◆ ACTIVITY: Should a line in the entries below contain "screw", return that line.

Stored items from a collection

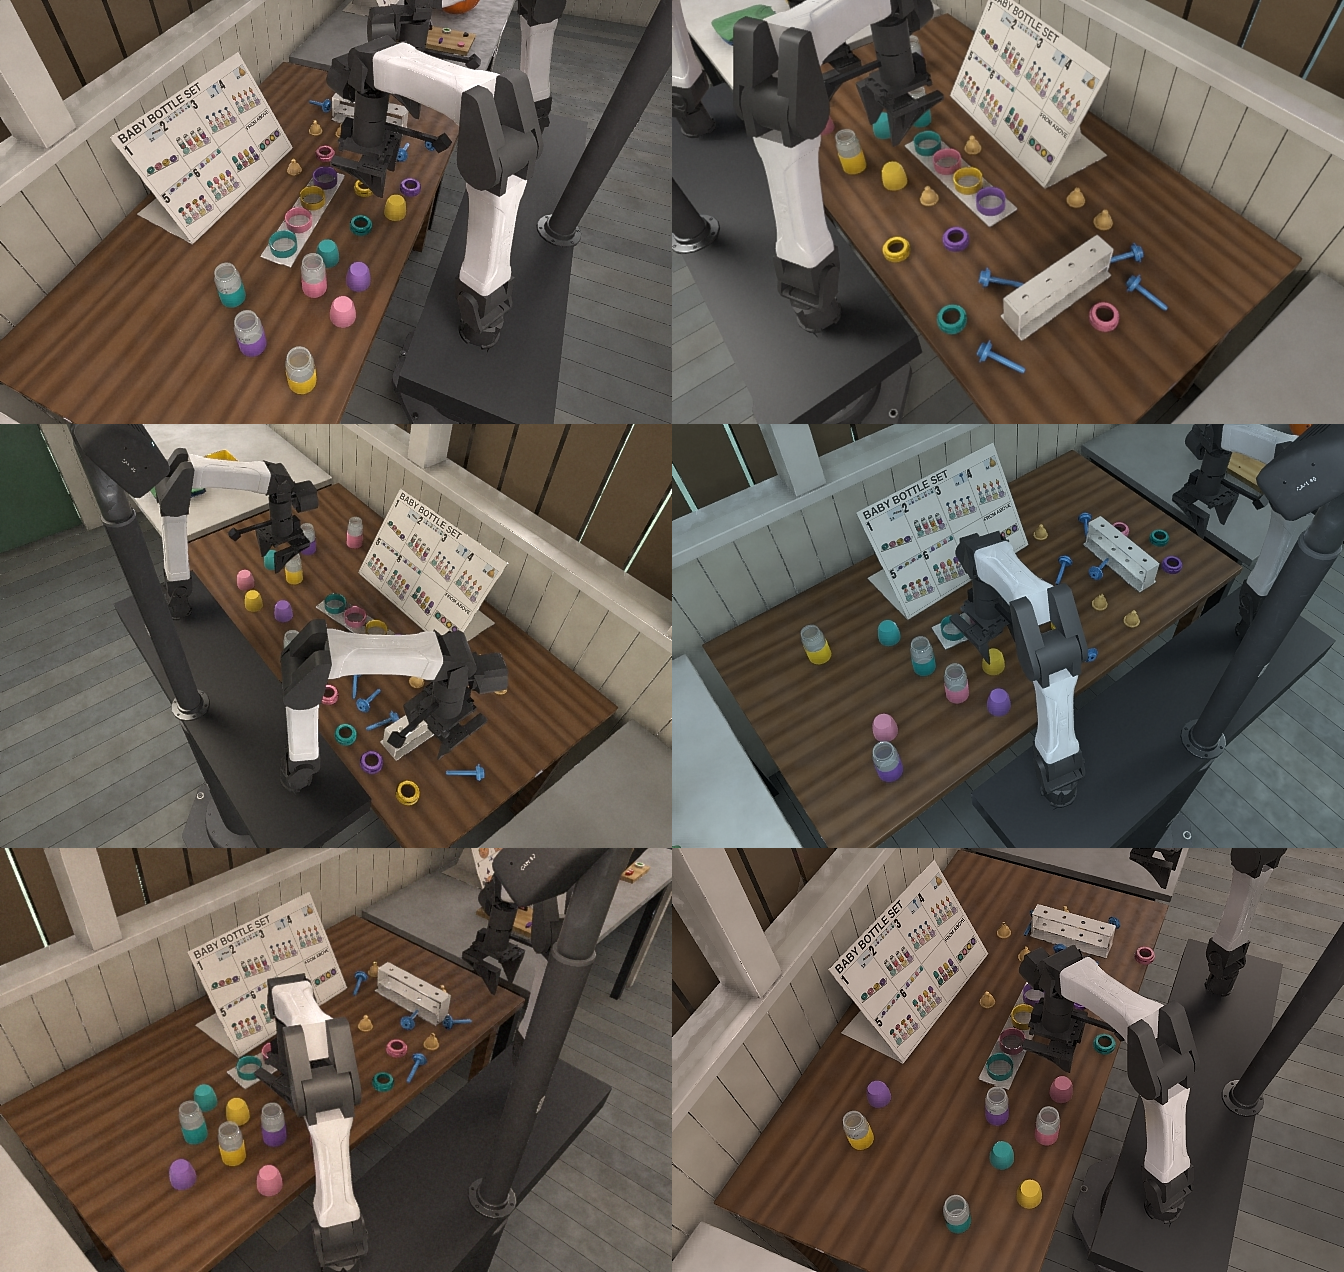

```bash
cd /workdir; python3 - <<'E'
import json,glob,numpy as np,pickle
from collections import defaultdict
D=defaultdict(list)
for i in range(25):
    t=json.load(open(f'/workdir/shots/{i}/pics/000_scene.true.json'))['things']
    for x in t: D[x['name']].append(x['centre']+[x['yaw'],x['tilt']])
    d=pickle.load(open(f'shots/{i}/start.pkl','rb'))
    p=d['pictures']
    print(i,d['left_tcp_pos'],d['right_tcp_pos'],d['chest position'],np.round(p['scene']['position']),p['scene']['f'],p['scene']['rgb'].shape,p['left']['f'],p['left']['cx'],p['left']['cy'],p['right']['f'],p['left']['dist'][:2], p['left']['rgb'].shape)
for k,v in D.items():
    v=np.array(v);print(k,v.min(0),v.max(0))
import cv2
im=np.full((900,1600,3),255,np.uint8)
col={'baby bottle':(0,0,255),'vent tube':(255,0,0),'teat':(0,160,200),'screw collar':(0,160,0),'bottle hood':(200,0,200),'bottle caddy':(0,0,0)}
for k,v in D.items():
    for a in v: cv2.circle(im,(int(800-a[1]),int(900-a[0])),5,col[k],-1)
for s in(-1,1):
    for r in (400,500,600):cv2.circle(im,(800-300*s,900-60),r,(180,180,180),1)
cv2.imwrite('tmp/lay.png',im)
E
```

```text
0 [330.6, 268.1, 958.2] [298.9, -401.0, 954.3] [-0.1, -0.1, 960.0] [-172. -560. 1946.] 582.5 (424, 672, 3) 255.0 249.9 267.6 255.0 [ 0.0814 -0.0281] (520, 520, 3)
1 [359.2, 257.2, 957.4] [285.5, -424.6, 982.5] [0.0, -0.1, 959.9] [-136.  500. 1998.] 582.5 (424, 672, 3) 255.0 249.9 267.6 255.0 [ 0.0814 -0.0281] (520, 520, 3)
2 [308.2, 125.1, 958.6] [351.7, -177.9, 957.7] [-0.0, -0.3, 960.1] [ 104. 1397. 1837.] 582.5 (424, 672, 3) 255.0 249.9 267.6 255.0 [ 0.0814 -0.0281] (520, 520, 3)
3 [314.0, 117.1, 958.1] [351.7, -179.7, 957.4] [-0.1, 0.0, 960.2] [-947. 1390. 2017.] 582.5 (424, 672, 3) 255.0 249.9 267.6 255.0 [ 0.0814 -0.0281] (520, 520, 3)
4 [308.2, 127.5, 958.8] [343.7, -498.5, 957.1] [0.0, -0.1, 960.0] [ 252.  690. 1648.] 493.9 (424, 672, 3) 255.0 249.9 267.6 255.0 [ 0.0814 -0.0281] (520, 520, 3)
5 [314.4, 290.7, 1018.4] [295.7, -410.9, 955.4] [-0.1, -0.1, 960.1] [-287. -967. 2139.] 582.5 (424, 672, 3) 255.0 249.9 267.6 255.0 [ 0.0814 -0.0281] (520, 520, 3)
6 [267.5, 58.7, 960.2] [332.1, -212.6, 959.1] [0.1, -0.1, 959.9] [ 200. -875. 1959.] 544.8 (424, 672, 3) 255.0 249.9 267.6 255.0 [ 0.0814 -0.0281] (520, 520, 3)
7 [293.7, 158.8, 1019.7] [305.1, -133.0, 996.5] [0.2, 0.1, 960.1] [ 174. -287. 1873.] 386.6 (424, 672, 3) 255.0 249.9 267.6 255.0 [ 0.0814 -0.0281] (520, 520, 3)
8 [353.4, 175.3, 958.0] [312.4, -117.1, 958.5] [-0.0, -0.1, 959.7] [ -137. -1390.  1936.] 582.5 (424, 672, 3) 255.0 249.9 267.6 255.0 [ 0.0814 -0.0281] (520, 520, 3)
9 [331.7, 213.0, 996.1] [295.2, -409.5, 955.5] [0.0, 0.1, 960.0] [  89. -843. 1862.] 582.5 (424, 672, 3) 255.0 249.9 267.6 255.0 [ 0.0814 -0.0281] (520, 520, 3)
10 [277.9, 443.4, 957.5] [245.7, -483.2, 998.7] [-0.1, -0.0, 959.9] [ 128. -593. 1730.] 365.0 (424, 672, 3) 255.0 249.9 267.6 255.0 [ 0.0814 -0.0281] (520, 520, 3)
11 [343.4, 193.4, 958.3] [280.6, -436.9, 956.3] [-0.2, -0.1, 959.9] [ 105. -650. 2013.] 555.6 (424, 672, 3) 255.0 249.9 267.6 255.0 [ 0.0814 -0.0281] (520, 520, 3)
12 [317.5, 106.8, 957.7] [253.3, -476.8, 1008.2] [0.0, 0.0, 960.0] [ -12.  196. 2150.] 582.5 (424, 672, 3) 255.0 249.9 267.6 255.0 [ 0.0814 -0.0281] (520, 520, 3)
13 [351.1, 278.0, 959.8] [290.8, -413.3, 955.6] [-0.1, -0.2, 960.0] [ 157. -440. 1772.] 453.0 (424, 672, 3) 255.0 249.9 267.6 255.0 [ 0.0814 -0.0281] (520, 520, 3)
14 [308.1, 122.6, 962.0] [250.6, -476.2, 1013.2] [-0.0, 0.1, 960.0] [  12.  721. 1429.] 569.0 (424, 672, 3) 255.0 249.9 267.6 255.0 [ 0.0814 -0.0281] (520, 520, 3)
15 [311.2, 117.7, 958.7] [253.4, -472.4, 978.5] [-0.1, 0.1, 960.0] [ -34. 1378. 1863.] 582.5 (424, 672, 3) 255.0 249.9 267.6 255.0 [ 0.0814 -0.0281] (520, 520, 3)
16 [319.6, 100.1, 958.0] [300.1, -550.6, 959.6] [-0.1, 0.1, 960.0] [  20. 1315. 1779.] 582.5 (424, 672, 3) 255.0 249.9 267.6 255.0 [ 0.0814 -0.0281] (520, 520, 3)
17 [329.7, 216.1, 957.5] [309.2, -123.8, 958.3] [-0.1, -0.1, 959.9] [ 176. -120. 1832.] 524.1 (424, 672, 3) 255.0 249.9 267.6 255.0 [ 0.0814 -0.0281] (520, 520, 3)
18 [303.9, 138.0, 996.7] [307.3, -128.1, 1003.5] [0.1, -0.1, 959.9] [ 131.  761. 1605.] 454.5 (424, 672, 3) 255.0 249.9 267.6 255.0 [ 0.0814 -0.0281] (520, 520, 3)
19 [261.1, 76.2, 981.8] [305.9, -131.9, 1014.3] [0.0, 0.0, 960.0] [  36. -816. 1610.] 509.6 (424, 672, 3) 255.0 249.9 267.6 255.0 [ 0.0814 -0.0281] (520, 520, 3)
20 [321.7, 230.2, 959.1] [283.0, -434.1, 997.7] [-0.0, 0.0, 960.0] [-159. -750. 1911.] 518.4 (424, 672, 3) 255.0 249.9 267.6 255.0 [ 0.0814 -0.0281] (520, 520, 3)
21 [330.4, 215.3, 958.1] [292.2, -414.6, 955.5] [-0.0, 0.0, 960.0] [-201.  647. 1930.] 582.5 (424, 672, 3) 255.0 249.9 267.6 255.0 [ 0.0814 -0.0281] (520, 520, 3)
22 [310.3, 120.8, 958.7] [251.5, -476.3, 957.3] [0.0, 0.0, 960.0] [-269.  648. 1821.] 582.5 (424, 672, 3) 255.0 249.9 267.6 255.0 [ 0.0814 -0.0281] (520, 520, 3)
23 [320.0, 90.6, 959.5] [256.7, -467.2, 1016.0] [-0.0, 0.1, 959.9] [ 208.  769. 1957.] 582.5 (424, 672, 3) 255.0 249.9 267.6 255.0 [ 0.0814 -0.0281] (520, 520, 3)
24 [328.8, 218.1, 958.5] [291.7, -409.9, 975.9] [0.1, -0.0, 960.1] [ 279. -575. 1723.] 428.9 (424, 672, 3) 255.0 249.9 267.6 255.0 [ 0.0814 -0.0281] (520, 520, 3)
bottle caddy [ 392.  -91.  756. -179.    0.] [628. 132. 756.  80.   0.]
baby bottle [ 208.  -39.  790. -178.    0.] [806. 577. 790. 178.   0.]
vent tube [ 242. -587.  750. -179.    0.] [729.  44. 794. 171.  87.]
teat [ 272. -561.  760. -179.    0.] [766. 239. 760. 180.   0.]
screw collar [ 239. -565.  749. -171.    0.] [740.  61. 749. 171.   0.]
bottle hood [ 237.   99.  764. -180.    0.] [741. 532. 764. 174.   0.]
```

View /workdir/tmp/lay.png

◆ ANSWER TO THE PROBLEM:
col={'baby bottle':(0,0,255),'vent tube':(255,0,0),'teat':(0,160,200),'screw collar':(0,160,0),'bottle hood':(200,0,200),'bottle caddy':(0,0,0)}
screw collar [ 239. -565.  749. -171.    0.] [740.  61. 749. 171.   0.]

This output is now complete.